The financial results showed that the mobile network had a negative equity of R3.3 billion. Negative equity means that a company will not be able to settle all of its liabilities with its assets if it is liquidated.
Analysts had warned Blue Label that acquiring a stake in Cell C is not a very good idea, because the South African telecommunications market is dominated by Vodacom and MTN.
Will listing on the JSE work?
In May, Blue Label announced that it is considering listing Cell C on the JSE, a move that has worked well for Pick’n Pay and Boxer.
However, in August, the company reported that “the terms and conditions of the proposed restructure are still being developed in consultation with the group’s financial advisers and remain subject to ongoing engagement and approvals by the boards of directors of both Blue Label and Cell C, as well as the requisite shareholder and regulatory consents.”
Blue Label, however, cautioned shareholders to exercise caution when dealing in the company’s shares until a further announcement is made.
Pick n Pay lists Boxer to make money
Pick n Pay Group listed its pride and joy, Boxer, on the JSE with the aim of taking it out of its financial woes.

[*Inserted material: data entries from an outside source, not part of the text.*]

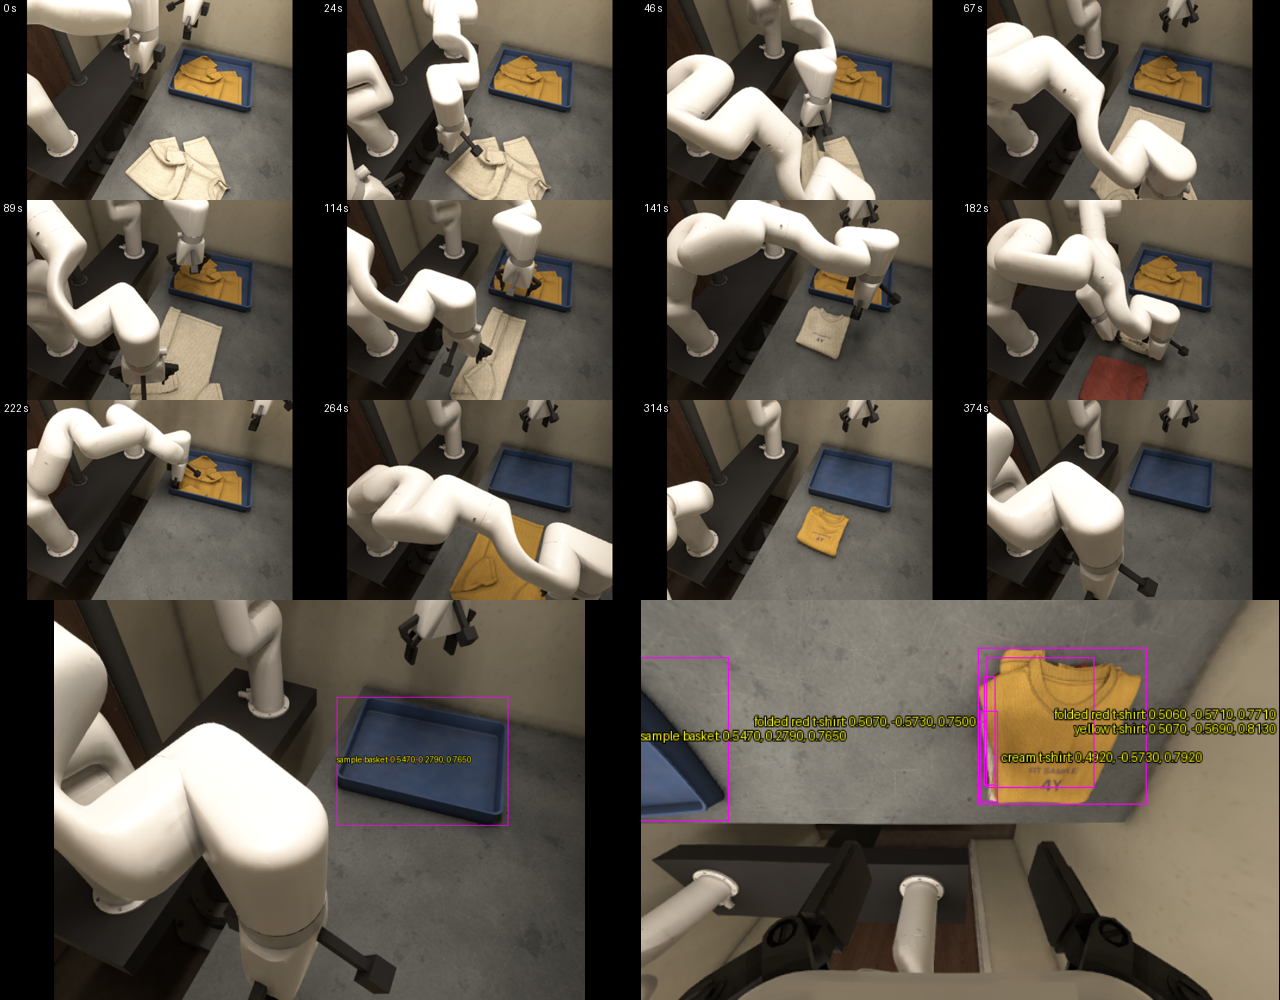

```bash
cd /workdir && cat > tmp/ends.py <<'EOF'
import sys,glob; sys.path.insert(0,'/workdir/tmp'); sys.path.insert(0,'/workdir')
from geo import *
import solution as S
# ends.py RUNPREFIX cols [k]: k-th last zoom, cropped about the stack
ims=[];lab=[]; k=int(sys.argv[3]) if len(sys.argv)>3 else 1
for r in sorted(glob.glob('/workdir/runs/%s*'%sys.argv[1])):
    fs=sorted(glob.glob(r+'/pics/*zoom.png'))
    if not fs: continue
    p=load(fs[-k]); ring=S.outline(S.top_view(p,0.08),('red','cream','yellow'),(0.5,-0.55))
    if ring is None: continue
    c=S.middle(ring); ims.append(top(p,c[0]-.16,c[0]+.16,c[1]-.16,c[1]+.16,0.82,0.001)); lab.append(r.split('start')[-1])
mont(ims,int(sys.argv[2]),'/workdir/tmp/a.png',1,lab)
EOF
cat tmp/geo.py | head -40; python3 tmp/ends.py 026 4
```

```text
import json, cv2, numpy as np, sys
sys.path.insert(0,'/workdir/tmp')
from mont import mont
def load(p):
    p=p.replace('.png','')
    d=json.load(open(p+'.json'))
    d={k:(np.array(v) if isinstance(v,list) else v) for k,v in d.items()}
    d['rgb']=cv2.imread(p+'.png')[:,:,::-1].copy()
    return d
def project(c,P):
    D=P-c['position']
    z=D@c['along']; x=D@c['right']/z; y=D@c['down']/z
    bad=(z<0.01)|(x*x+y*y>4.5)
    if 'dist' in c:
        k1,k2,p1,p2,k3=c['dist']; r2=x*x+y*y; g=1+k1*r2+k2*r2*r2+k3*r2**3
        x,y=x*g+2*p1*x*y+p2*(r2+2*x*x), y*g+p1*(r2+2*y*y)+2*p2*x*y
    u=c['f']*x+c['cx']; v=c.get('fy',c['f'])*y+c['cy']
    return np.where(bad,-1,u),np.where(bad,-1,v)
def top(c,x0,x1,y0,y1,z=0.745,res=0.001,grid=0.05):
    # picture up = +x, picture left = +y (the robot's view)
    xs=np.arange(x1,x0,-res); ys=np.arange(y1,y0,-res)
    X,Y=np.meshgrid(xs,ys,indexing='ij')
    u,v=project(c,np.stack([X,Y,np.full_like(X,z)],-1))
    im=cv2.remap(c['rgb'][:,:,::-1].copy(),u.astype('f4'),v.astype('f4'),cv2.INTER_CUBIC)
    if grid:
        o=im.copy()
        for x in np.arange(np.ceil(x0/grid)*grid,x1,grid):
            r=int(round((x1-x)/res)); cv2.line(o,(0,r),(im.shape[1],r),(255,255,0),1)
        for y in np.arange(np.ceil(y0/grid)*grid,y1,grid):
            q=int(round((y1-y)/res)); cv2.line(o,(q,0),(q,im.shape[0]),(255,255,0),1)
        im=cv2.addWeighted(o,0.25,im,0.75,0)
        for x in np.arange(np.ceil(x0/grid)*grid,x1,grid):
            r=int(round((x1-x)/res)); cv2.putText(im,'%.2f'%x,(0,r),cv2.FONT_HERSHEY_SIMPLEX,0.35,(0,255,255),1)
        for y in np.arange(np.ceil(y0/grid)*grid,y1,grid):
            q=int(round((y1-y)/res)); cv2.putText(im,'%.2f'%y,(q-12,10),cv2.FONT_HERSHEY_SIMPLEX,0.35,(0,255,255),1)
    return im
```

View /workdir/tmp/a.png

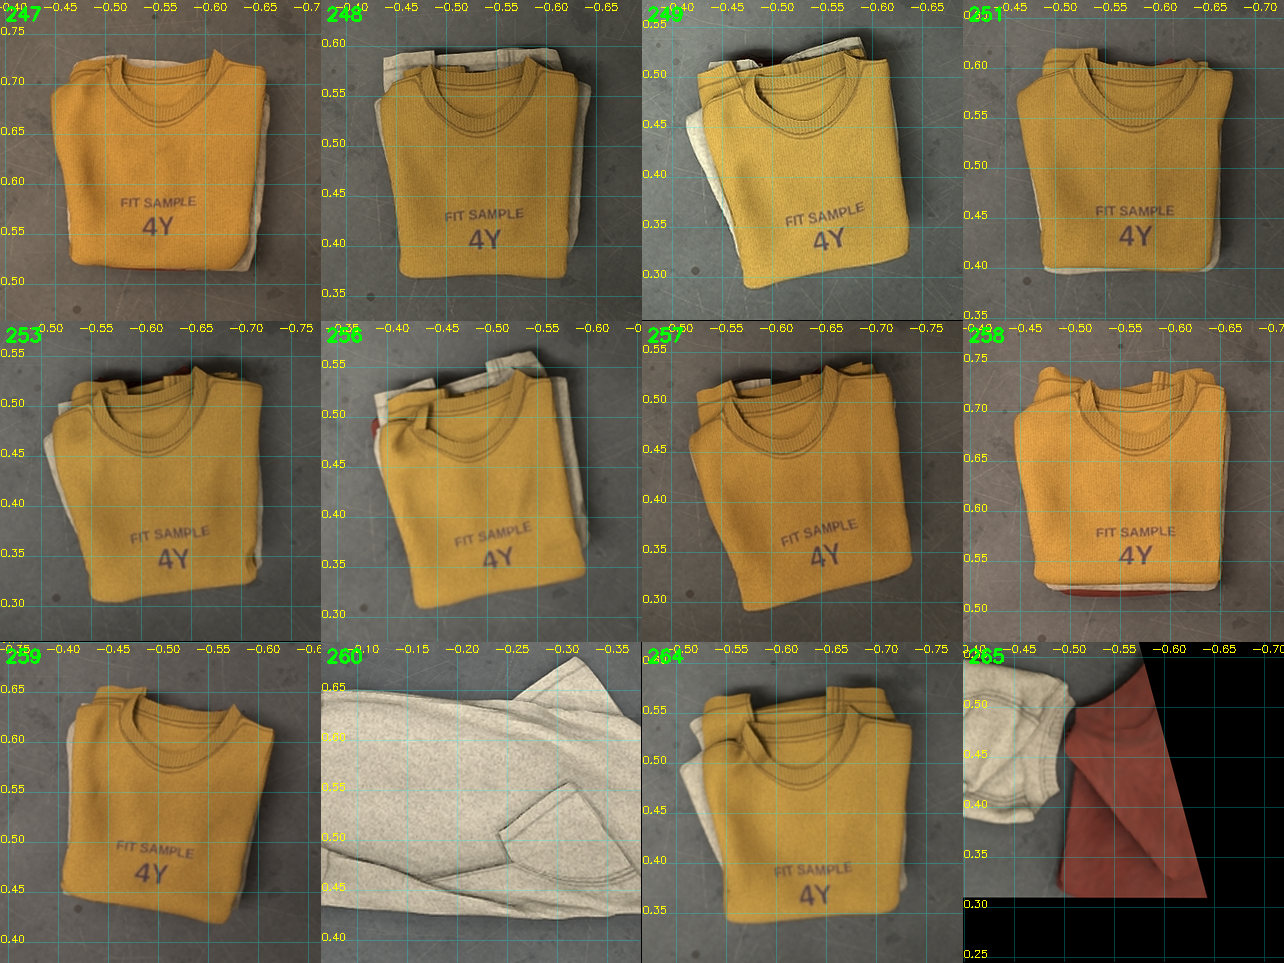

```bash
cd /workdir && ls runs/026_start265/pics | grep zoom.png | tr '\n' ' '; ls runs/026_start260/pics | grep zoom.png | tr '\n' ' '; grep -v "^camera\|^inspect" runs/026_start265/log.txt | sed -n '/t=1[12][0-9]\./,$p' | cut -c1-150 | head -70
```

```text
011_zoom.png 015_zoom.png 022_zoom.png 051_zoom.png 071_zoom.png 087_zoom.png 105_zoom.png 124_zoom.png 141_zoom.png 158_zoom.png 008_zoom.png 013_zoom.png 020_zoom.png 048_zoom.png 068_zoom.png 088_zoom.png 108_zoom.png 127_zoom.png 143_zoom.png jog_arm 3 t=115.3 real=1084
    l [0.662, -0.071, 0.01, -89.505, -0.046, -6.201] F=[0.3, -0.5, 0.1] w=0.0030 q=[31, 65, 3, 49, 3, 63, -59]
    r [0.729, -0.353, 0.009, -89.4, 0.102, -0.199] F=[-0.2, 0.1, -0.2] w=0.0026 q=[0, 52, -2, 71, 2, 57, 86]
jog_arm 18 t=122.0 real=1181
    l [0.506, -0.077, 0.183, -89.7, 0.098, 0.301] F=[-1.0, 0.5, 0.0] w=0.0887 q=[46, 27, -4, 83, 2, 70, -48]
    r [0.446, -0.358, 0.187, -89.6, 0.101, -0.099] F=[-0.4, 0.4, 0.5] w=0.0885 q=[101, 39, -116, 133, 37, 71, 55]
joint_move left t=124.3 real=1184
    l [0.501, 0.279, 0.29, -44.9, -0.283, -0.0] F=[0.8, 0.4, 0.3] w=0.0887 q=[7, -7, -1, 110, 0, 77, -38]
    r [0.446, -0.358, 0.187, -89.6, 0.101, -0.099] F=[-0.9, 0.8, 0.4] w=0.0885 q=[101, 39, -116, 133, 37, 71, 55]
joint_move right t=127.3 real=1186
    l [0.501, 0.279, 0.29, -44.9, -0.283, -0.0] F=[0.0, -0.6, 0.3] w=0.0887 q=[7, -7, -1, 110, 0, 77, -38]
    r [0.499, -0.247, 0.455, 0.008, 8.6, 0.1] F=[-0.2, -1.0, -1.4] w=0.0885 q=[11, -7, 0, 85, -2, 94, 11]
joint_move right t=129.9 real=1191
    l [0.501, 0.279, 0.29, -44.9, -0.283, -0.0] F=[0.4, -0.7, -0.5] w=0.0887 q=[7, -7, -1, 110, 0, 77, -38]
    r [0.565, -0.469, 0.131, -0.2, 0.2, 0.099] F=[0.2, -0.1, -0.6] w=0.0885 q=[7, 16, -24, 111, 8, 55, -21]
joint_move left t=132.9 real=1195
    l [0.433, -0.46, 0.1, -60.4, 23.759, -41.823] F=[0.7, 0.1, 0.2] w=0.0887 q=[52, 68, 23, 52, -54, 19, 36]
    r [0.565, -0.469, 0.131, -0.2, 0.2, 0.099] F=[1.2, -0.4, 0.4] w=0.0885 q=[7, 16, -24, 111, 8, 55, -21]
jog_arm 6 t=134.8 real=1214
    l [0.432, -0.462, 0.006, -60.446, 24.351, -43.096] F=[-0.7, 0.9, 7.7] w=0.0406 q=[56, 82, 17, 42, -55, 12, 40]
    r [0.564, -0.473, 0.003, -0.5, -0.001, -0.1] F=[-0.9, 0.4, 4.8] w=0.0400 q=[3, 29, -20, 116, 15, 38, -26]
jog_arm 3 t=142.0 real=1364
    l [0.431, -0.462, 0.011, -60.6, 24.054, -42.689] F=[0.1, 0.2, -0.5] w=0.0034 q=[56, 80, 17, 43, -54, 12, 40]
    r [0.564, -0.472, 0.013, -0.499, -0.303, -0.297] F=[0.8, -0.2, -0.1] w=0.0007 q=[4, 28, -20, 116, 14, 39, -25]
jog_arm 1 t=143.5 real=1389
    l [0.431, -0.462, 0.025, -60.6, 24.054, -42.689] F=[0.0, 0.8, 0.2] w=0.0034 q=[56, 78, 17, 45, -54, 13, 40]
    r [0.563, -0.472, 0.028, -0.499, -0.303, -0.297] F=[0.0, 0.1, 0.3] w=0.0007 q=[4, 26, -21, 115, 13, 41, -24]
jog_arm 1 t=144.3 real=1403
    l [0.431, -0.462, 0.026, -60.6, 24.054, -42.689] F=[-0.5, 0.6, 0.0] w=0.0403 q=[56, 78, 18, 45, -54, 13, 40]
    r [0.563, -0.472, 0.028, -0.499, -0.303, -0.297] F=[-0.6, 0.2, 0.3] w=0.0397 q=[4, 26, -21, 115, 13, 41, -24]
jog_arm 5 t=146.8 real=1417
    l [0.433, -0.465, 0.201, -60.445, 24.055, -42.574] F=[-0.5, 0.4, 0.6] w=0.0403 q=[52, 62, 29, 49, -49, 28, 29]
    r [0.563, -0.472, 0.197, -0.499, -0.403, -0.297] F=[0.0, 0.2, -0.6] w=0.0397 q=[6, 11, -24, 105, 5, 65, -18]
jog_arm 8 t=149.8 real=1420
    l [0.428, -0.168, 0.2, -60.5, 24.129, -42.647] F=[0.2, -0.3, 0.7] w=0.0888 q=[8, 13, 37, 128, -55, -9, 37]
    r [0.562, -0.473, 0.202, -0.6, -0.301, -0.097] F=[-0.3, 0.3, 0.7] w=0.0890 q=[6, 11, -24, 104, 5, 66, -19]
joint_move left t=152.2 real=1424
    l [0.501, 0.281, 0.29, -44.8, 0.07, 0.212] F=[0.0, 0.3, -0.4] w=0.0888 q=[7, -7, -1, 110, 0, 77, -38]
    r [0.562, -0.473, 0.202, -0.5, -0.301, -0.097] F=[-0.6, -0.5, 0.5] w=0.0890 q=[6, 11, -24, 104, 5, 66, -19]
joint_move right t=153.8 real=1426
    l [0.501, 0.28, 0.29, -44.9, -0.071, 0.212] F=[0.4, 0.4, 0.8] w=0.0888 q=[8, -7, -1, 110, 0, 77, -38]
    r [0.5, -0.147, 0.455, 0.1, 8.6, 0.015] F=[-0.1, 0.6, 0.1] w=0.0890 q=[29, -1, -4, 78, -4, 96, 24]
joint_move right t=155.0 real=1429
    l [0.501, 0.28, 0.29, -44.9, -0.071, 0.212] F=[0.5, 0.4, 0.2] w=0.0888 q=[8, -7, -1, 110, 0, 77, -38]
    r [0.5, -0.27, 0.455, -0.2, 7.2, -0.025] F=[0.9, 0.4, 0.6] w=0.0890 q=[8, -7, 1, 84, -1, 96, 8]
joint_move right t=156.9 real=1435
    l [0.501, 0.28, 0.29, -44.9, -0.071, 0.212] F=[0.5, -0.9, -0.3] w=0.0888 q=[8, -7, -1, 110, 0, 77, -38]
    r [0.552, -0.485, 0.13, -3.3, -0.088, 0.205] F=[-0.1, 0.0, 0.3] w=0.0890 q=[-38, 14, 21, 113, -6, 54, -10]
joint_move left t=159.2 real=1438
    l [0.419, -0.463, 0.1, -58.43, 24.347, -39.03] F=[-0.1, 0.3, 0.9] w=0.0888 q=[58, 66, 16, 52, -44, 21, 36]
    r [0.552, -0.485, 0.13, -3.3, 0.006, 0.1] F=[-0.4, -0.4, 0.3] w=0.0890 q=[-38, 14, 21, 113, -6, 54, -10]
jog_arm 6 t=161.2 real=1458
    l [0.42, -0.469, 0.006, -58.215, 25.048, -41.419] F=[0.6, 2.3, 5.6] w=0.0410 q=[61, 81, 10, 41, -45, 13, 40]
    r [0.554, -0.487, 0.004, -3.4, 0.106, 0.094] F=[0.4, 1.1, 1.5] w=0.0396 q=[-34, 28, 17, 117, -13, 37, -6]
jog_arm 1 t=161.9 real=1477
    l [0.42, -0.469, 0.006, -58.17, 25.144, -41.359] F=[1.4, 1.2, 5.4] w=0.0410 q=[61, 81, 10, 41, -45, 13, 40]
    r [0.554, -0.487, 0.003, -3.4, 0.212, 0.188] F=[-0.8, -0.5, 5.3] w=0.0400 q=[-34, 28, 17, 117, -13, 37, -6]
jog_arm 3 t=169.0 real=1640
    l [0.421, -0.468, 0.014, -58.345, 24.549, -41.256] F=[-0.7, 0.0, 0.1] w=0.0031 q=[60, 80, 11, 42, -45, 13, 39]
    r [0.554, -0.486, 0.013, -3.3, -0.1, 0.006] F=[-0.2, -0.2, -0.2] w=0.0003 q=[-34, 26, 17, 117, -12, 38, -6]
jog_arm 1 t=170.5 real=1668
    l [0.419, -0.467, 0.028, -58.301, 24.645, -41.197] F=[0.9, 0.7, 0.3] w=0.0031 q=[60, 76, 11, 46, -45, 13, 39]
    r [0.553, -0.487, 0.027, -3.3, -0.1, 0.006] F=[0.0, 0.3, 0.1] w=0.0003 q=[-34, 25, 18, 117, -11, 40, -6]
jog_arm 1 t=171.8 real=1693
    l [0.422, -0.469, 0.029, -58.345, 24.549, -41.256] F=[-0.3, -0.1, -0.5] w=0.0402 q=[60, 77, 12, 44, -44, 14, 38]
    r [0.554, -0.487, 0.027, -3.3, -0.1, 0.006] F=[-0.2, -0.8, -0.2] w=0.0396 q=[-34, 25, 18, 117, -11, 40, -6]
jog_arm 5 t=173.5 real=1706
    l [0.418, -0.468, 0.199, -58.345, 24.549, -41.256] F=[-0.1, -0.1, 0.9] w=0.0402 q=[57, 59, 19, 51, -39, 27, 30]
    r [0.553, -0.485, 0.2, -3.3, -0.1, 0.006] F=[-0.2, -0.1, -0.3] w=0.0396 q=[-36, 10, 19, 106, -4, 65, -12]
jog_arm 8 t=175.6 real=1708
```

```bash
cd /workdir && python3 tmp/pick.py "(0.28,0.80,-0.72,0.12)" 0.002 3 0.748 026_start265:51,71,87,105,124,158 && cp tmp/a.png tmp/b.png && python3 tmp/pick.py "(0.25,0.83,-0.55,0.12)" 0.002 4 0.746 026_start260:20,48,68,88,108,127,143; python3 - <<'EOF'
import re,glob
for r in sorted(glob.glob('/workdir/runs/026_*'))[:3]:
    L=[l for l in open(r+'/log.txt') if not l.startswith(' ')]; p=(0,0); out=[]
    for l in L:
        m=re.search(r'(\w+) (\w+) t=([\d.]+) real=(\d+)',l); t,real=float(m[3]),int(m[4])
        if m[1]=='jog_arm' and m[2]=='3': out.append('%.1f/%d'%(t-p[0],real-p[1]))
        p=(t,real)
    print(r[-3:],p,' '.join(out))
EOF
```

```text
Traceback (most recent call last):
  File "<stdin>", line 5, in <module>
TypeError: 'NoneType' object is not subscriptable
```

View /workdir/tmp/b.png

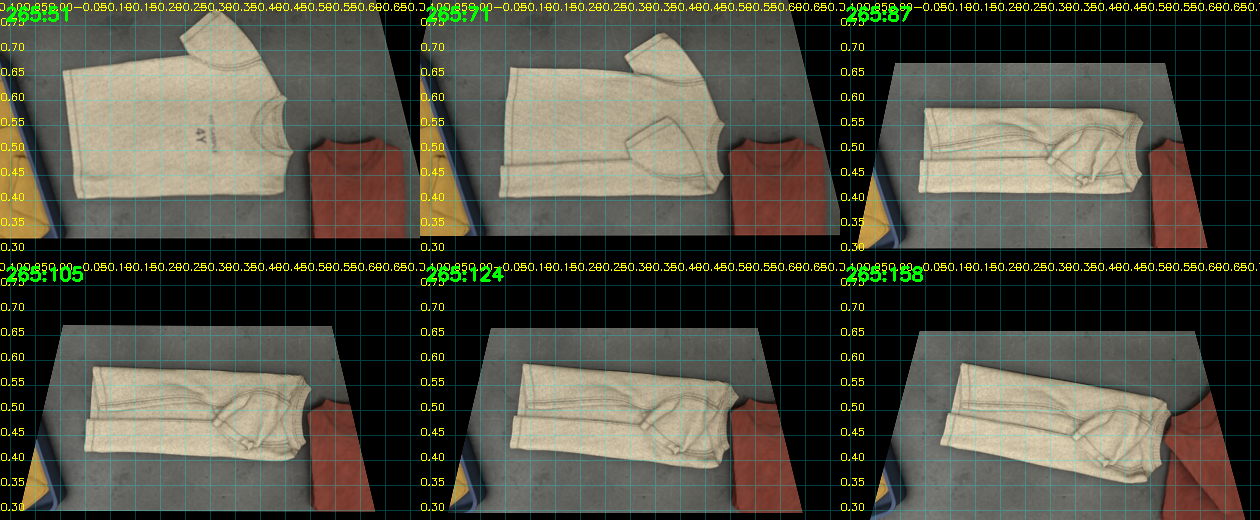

Before the listing, Pick n Pay Group was technically insolvent; the retailer’s revenue increased from R109.28 billion to R115.37 billion, while trading expenses rose from R20.15 billion to R22.55 billion. Total liabilities exceeded total assets by R183 million.
However, CEO Sean Summers said the retailer has a strategy to turn the ship around, including the listing of Boxer. “The Boxer IPO remains pivotal to our strategy, and their remarkable performance continues to prove it is an exceptional business. We are excited to see it thrive as a listed entity,” said Summers.
Through Boxer’s initial public offering (IPO), Pick n Pay was able to raise more than R8.5 billion from the 157.4 million shares allocated to qualifying investors at a share price of R54. Pick n Pay still owns 63% of Boxer.